Fast-forwarding to the 21st century, technology has become so ubiquitous that not only is tech literacy a skill that makes you educated, it’s a skill that makes you highly marketable in the workplace. While tech literacy can include general skills such as word processing, generating spreadsheets, and creating slideshow presentations, the real skills lie in computer programming, or coding. That’s because coding allows people to be not just users of technology, but producers of it (at least on the software end of things).
Schools are recognizing that to prepare kids for their futures, a good education must include coding instruction. In some countries, including the United Kingdom and Canada, coding instruction is a national directive. In others, such as the United States, fewer than 10 percent of schools teach coding. To fill in the gaps, many online courses, after-school programs, and summer camps are providing kids instruction in coding. Just like learning to ski or learning a foreign language, learning the basics of coding is best accomplished at a young age: Every learning experience is “new and different” and it’s easy to get back up when you fall down. Regardless of who is delivering the instruction, kids everywhere are coding — and you can help facilitate that learning with the kids in your life using the guidance provided in this book!
Kids are learning more than just coding. They’re devising solutions to problems, building games, and creating programs that do the routine and redundant work humans don’t want to do. There’s a lot kids have to learn to perform those tasks.

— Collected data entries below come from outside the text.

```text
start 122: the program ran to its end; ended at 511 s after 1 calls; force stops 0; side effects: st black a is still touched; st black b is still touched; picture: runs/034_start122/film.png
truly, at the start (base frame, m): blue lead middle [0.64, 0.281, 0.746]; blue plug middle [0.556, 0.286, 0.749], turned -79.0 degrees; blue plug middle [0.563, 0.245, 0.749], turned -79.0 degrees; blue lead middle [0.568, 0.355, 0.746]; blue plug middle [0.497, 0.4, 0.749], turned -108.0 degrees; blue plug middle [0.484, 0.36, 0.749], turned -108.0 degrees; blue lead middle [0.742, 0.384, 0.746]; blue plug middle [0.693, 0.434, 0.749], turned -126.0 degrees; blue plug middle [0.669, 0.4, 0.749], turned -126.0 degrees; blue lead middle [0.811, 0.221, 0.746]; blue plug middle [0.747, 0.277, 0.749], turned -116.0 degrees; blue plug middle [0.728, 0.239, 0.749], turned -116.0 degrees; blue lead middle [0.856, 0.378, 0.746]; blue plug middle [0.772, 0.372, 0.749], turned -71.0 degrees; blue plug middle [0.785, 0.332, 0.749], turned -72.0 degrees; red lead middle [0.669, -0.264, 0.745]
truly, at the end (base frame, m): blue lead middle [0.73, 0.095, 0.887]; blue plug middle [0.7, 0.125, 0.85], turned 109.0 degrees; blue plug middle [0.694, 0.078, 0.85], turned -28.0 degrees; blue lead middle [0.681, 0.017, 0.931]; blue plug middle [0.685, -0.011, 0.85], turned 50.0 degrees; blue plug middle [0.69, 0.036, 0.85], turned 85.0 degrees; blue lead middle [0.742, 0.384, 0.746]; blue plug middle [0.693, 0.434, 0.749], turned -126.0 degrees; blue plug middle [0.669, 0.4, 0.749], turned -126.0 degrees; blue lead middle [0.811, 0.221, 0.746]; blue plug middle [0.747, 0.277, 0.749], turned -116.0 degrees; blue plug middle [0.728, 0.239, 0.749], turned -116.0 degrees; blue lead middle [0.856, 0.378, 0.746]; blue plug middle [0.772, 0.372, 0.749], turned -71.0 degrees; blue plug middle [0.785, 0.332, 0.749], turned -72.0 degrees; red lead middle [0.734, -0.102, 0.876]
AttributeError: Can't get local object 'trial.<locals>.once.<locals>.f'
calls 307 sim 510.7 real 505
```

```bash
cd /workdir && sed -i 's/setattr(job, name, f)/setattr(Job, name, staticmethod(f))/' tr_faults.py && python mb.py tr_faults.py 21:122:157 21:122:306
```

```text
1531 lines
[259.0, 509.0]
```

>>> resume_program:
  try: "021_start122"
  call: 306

Here’s a quick rundown of what they’re learning:
Kids are coding on their tablets, laptops, and desktops, using a variety of widely available software tools, many of which are free! They are using books, online resources, and tutorials in web and video formats, and discussions with friends to guide them.
Unlike the early days of coding, many of the programming languages and environments kids are using are visual in nature. Many offer tile or block-based formats in which kids can drag and assemble code blocks together like interlocking puzzle pieces to create programs. This type of structure allows kids to tinker without worrying about spelling commands correctly, syntax (grammar), or punctuation. Modern, introductory languages often feature built-in “assets” such as character costumes and sound effects. And they usually provide some sort of error reporting to help kids in their debugging.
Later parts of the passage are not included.